More than 90% of Americans say they use date stamps to decide whether to discard food, the report notes.

“I don’t know of any data that consuming a product beyond the date has caused illness,” said Ted Labuza, a professor of food science and engineering at the University of Minnesota who has studied shelf life for decades.

There are several ways that products can be contaminated and can cause illness, including poor handling on farms or in factories and stores, and improper treatment by consumers.

Wednesday’s report follows one about food waste from the NRDC showing that 40% of our food is discarded, resulting in losses of $165 billion a year….People are throwing away food because they believe it’s not safe, she said. And they also may be eating unsafe food because they put too much trust in those date labels.

While there is no research of the exact role those dates play in the 160 billion pounds of annual food waste in the U.S., estimates based on British studies suggest it could be $275 to $455 worth of food per household per year, the report said.

Business suffers, too, as millions of dollars of food is discarded before it’s sold based on those dates, the report said. There is a “dizzying” array of state laws regarding date stamps on food, including no regulations in nine states, Gunders said….

The NRDC report calls for three major changes:

—Putting sell-by dates — meant for businesses — into code so they are invisible to consumers.

—Establishing a uniform date labeling system that differentiates dates for safety from those for quality.

—Increasing the use of safe-handling instructions.

… Among the possibilities being considered is a two-date system that’s clearly marked for the retailer and the consumer.
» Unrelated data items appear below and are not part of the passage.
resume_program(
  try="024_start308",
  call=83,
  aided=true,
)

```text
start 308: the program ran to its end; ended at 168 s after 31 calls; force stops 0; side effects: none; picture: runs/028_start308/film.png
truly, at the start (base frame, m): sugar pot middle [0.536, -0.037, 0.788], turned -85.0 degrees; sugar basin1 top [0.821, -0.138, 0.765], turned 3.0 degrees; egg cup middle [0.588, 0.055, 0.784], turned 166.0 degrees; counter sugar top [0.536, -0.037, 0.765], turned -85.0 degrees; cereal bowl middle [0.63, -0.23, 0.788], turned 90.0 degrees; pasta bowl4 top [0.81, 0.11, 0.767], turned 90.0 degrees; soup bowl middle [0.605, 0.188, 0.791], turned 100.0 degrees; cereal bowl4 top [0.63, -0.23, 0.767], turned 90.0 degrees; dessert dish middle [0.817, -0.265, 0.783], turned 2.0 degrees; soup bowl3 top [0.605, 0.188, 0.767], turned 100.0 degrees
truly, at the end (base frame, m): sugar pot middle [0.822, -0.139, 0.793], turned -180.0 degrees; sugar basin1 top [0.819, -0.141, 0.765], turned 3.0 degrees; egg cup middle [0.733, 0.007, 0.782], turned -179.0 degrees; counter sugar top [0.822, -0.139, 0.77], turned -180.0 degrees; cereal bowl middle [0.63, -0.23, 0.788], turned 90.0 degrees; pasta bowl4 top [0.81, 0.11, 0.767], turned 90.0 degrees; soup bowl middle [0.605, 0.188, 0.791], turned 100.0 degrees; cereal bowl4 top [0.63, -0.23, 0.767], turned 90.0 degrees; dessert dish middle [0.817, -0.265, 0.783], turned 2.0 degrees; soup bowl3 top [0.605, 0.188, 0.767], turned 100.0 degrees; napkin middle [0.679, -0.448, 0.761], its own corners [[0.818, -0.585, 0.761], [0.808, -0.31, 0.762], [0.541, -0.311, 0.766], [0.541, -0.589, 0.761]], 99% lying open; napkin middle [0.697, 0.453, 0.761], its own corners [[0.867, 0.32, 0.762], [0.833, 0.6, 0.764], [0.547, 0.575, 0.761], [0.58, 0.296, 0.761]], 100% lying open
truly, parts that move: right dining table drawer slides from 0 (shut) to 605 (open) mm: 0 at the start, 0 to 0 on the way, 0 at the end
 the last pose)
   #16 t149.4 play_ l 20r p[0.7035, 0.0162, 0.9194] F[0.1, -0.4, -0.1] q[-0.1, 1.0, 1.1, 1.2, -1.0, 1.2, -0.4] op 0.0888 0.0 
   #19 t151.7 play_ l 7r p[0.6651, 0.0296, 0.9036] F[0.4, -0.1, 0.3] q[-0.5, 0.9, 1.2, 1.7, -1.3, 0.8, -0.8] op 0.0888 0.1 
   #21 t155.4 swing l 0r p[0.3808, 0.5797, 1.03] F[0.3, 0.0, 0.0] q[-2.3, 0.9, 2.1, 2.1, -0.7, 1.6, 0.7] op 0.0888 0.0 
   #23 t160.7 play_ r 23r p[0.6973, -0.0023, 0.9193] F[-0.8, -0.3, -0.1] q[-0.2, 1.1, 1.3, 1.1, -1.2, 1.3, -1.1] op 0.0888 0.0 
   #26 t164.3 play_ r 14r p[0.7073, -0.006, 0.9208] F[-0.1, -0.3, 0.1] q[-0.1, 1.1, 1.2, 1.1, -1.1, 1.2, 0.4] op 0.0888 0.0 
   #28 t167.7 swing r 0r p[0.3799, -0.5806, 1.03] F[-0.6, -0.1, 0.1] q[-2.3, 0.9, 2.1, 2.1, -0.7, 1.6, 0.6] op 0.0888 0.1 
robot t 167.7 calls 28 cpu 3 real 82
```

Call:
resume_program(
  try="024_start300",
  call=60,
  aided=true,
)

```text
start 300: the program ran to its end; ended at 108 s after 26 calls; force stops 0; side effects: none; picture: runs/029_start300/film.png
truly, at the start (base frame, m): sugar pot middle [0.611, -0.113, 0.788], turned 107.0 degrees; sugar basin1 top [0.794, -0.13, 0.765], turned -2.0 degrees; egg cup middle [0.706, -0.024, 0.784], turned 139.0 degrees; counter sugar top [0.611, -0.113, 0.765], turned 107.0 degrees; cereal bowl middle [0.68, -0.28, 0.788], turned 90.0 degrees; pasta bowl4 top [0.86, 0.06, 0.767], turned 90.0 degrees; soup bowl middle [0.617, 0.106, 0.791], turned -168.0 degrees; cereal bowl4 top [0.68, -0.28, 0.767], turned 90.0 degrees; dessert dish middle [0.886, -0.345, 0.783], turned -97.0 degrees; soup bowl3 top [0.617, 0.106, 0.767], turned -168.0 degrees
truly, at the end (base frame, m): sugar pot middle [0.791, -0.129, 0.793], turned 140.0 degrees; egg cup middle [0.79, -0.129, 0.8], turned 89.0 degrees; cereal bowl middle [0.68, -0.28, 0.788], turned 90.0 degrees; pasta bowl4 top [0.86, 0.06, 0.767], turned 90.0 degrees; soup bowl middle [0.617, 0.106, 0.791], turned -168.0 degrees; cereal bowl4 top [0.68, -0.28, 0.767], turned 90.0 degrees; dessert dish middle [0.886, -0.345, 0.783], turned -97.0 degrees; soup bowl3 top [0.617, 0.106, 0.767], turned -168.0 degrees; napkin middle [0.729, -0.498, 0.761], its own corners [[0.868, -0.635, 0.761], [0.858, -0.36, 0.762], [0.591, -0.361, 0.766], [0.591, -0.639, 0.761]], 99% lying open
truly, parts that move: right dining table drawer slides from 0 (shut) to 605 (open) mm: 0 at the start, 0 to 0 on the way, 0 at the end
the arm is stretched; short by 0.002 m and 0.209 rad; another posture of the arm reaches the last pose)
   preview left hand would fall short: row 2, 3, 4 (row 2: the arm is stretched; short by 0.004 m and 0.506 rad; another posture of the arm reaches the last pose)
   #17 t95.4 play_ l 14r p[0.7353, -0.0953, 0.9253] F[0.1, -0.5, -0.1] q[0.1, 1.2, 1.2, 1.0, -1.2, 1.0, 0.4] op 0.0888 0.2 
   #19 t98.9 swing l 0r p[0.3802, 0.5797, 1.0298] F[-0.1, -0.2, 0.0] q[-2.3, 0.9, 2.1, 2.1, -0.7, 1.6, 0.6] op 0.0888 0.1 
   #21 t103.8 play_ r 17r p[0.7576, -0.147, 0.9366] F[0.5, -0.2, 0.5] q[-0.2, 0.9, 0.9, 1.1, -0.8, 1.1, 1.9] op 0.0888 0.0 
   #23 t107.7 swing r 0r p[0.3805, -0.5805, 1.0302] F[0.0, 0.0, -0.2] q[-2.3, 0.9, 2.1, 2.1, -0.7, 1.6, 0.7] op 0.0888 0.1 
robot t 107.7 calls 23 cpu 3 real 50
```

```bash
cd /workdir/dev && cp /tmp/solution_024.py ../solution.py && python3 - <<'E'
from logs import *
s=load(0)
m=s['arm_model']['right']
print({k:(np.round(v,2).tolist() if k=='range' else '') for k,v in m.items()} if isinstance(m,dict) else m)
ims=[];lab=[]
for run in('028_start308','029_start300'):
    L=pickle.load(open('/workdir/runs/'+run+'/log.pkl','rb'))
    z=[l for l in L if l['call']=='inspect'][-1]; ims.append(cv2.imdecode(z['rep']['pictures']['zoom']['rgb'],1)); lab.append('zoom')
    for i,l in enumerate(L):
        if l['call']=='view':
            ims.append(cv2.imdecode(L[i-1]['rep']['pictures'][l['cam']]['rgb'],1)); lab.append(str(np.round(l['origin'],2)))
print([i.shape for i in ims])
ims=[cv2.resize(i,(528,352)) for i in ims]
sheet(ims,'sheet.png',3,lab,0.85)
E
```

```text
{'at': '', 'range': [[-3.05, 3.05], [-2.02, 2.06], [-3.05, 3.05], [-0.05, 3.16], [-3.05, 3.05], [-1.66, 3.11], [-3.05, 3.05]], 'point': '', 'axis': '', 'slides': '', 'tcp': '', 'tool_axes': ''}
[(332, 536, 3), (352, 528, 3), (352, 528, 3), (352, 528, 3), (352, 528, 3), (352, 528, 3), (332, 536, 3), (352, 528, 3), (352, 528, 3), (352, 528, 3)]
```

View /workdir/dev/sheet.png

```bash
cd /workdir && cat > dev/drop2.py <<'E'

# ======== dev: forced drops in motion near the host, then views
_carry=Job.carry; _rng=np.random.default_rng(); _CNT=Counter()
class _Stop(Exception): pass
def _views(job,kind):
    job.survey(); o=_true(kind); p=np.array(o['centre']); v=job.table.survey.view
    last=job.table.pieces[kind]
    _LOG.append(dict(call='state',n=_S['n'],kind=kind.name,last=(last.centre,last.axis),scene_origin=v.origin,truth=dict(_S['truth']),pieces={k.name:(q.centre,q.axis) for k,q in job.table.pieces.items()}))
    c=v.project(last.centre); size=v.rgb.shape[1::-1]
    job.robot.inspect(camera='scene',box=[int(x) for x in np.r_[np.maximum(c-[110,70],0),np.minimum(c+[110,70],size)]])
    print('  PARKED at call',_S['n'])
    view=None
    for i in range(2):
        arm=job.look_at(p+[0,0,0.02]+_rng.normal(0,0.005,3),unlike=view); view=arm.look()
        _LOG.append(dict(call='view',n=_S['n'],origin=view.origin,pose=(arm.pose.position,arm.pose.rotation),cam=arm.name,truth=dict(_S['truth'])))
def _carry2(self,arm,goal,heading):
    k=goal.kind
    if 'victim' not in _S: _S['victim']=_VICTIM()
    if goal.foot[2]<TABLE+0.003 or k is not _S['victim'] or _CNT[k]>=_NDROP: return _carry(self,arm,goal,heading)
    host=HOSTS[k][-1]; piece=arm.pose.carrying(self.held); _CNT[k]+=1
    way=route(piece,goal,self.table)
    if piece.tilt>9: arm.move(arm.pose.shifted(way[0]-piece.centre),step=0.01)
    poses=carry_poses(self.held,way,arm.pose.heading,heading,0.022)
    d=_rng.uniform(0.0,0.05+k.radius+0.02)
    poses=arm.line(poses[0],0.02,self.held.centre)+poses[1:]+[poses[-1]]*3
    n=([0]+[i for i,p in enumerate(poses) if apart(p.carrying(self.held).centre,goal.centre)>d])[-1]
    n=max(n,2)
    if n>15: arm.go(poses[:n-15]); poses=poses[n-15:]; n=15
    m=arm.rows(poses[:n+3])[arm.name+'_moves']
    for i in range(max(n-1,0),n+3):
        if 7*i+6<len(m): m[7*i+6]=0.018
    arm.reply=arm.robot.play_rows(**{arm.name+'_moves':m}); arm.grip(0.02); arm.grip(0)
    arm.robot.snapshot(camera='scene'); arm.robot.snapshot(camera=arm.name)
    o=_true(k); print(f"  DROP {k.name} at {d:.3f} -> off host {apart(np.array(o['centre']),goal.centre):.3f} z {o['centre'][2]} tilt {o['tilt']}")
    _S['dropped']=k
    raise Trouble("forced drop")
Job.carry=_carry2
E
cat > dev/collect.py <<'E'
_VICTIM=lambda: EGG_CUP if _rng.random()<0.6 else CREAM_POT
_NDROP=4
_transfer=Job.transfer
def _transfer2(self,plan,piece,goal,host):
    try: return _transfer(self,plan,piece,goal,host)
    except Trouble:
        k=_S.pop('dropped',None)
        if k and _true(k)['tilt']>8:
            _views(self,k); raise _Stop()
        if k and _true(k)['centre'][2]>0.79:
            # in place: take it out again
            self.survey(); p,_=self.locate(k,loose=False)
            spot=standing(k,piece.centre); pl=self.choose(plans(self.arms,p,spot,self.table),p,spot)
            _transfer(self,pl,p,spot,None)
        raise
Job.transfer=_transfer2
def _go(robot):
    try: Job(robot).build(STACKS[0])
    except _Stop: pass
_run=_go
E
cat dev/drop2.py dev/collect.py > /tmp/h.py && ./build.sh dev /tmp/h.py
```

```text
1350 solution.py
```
U.S. Rep. Nita Lowey (D-N.Y.) said she planned to reintroduce the Freshness Disclosure Act, which she had previously proposed, to establish a consistent food-dating system. She said in a statement Wednesday that consumers now were “left in the lurch, forced to decipher the differences between ‘sell-by’ and ‘best if used by,’ and too often food is either thrown out prematurely, or families wind up consuming dangerous or spoiled food. The status quo is really quite absurd.”